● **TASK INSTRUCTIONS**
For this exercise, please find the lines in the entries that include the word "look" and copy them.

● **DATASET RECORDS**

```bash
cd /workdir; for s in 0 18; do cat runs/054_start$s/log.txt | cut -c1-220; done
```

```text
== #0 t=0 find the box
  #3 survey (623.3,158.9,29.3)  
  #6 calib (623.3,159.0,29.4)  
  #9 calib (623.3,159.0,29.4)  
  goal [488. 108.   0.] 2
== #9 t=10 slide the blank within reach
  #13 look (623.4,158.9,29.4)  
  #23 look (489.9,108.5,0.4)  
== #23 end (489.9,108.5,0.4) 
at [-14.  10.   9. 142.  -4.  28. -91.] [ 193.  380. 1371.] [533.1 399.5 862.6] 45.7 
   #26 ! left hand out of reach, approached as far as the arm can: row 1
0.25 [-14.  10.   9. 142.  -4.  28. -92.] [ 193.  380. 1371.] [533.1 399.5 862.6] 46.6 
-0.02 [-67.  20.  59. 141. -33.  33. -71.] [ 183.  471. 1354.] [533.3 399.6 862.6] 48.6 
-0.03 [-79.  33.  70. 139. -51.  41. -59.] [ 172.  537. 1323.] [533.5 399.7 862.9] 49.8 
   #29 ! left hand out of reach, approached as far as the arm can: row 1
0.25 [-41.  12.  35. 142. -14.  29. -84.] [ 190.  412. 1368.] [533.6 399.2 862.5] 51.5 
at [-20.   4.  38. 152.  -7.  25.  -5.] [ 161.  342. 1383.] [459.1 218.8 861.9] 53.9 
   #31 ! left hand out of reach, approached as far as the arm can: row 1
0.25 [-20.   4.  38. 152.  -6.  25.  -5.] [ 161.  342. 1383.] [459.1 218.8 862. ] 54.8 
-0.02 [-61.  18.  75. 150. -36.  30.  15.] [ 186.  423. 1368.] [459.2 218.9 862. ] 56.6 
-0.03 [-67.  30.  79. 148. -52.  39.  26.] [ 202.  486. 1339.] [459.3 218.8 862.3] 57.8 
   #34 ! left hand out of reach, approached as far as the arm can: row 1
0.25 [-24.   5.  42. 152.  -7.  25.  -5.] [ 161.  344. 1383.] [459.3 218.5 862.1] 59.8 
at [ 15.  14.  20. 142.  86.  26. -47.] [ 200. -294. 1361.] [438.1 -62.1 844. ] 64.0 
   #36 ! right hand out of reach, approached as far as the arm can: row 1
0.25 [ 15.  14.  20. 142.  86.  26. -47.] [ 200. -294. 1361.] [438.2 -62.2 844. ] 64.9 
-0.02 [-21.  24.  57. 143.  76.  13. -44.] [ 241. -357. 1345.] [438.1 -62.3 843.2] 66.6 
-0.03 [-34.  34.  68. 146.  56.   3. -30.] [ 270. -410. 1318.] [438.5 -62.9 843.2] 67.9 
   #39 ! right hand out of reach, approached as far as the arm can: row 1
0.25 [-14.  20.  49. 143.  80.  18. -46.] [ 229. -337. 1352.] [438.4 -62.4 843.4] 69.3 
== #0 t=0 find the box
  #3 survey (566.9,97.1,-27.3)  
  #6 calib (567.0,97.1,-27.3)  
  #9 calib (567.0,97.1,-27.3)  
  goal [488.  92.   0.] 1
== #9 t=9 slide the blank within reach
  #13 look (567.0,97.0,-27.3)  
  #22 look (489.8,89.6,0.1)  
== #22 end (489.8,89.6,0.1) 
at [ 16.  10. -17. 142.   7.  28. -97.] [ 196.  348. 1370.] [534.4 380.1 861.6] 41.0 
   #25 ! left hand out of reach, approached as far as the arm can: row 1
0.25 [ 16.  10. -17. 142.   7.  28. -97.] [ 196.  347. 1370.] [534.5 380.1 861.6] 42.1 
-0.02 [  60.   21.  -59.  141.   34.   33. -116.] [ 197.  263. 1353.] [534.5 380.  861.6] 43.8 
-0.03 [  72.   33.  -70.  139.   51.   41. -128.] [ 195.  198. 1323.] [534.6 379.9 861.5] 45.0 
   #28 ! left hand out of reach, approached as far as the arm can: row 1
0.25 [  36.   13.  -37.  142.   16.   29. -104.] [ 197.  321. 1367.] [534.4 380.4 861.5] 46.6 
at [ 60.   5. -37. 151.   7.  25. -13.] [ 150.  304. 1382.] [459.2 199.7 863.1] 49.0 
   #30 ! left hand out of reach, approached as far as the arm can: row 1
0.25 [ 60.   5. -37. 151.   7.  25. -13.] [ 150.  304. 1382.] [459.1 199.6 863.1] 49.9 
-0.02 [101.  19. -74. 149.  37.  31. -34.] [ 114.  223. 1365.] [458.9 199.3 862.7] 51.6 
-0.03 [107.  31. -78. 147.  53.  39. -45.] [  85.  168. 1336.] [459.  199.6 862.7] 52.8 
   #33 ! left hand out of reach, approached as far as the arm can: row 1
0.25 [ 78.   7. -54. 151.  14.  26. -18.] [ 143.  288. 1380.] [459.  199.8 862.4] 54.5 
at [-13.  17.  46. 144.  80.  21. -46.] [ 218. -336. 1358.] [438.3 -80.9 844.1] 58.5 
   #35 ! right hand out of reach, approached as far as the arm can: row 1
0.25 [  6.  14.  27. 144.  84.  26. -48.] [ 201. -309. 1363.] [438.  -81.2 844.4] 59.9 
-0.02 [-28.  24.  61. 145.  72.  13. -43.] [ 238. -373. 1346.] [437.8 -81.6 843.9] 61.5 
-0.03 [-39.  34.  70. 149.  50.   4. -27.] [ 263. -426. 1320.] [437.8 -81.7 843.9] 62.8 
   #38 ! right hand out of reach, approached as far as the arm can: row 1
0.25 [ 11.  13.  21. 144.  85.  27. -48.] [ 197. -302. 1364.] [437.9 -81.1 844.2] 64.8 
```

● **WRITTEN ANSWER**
  #13 look (623.4,158.9,29.4)  
  #23 look (489.9,108.5,0.4)  
  #13 look (567.0,97.0,-27.3)  
  #22 look (489.8,89.6,0.1)  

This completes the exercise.